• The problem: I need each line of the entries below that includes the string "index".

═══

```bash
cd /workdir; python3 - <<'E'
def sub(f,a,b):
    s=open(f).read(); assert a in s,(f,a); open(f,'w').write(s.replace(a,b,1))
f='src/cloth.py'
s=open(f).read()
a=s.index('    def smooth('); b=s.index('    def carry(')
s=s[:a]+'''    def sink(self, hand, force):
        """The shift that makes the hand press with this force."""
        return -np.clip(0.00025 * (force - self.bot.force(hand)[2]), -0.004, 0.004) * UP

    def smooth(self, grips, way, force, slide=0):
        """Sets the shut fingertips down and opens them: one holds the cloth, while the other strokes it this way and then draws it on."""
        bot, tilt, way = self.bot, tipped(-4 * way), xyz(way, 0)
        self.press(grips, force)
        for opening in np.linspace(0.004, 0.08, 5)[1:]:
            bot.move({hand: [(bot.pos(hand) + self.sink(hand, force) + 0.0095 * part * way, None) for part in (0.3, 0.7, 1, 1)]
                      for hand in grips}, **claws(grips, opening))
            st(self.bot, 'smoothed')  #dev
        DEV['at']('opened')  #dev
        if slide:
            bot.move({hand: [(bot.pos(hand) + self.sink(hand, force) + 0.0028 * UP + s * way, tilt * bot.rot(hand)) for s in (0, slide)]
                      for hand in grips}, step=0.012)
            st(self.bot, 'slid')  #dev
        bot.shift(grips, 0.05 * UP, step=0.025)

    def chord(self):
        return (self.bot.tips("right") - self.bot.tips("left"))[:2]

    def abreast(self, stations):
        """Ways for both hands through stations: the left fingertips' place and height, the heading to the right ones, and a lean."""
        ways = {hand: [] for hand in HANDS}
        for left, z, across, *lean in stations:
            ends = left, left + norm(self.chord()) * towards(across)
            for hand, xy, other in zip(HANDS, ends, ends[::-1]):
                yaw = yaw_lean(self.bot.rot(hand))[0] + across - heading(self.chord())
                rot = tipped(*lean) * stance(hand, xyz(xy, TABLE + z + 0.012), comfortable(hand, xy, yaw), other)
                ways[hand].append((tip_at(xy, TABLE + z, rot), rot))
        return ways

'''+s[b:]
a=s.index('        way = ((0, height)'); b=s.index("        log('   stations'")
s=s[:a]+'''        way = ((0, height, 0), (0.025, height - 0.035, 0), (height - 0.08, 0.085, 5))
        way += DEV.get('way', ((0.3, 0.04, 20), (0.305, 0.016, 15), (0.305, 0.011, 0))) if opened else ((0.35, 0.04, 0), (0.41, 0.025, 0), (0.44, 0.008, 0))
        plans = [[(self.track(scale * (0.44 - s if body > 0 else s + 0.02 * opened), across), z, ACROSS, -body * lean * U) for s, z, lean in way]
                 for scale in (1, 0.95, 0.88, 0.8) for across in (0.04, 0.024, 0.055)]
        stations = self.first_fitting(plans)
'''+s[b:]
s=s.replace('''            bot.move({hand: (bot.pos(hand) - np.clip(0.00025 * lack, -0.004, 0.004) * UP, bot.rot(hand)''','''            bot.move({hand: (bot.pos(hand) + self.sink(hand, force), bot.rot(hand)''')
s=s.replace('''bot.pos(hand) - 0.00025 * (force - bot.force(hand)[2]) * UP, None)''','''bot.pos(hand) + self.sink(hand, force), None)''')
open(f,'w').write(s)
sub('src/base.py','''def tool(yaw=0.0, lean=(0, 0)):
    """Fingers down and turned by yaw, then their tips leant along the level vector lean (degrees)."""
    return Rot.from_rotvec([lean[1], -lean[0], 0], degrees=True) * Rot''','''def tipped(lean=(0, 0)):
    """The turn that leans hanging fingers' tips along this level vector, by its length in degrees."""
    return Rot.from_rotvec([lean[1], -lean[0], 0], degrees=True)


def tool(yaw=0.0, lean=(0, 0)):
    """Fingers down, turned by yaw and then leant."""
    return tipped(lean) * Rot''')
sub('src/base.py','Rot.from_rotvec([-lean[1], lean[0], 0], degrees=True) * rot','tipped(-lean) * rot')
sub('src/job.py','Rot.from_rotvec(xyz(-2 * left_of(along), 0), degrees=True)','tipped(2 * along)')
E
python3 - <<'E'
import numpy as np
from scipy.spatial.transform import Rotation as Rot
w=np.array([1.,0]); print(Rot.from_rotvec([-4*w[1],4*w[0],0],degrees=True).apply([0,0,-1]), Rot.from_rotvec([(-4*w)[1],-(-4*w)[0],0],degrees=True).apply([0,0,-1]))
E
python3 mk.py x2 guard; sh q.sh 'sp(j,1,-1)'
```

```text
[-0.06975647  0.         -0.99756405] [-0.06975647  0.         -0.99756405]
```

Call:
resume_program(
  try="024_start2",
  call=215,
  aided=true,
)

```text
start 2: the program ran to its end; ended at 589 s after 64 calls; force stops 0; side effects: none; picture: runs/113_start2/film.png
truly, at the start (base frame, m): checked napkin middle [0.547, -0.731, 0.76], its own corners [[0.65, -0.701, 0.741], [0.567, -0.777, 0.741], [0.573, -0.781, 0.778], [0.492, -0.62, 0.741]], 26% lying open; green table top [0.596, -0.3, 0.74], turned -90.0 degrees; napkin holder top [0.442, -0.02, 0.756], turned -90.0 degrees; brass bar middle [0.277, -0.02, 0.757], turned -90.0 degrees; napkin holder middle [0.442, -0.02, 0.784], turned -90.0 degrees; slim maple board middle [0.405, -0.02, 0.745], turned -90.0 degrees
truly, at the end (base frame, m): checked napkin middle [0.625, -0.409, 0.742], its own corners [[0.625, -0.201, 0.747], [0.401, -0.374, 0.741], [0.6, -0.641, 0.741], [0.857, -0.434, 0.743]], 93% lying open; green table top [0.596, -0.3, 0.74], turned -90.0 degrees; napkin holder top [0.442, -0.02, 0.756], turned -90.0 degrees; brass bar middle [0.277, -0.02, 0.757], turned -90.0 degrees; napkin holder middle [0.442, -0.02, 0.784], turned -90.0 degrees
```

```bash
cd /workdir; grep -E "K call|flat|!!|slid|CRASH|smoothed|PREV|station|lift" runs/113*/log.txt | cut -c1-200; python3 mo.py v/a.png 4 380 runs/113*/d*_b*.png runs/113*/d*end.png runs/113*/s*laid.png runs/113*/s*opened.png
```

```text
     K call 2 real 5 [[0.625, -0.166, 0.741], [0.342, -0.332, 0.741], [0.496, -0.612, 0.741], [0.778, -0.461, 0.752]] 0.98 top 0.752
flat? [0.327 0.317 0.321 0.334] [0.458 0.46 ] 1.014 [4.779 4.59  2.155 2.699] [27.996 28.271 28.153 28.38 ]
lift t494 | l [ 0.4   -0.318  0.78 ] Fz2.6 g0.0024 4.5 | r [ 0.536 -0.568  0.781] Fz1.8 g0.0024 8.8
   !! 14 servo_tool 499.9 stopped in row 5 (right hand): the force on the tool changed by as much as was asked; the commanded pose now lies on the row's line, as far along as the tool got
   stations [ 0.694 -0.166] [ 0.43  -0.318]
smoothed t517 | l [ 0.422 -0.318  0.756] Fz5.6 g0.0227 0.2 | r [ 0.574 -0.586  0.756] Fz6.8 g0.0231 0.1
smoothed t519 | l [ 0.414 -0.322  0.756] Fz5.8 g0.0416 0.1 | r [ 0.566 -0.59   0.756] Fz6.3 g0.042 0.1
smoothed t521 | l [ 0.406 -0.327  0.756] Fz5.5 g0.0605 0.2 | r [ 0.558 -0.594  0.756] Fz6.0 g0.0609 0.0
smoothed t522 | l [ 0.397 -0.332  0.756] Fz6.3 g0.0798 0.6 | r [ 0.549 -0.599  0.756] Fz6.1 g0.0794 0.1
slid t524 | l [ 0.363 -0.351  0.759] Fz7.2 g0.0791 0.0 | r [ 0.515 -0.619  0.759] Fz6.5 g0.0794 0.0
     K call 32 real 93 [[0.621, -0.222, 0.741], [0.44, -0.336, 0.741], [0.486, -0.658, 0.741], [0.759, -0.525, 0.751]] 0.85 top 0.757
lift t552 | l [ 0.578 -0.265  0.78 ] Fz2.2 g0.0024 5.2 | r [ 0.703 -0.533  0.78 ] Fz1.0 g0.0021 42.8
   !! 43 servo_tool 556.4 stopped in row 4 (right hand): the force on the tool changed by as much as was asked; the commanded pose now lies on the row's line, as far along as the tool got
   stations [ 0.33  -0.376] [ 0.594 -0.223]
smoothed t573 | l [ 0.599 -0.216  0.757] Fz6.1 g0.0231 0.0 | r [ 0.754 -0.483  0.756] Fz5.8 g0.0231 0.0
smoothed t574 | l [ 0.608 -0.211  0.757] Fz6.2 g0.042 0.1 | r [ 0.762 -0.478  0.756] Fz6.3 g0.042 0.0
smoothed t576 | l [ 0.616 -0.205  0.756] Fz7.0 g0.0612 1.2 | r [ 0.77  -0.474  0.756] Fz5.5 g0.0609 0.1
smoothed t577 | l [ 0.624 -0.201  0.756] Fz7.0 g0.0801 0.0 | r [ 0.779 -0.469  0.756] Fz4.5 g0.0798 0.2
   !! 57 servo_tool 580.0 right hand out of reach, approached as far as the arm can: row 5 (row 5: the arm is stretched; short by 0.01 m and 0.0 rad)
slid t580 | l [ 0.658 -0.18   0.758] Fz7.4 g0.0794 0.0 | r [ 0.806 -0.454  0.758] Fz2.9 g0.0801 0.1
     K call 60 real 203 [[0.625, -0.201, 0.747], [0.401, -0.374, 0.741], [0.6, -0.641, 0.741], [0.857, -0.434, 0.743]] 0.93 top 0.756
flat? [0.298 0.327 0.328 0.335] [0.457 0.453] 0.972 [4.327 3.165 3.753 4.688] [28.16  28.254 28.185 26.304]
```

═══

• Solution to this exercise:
a=s.index('    def smooth('); b=s.index('    def carry(')
a=s.index('        way = ((0, height)'); b=s.index("        log('   stations'")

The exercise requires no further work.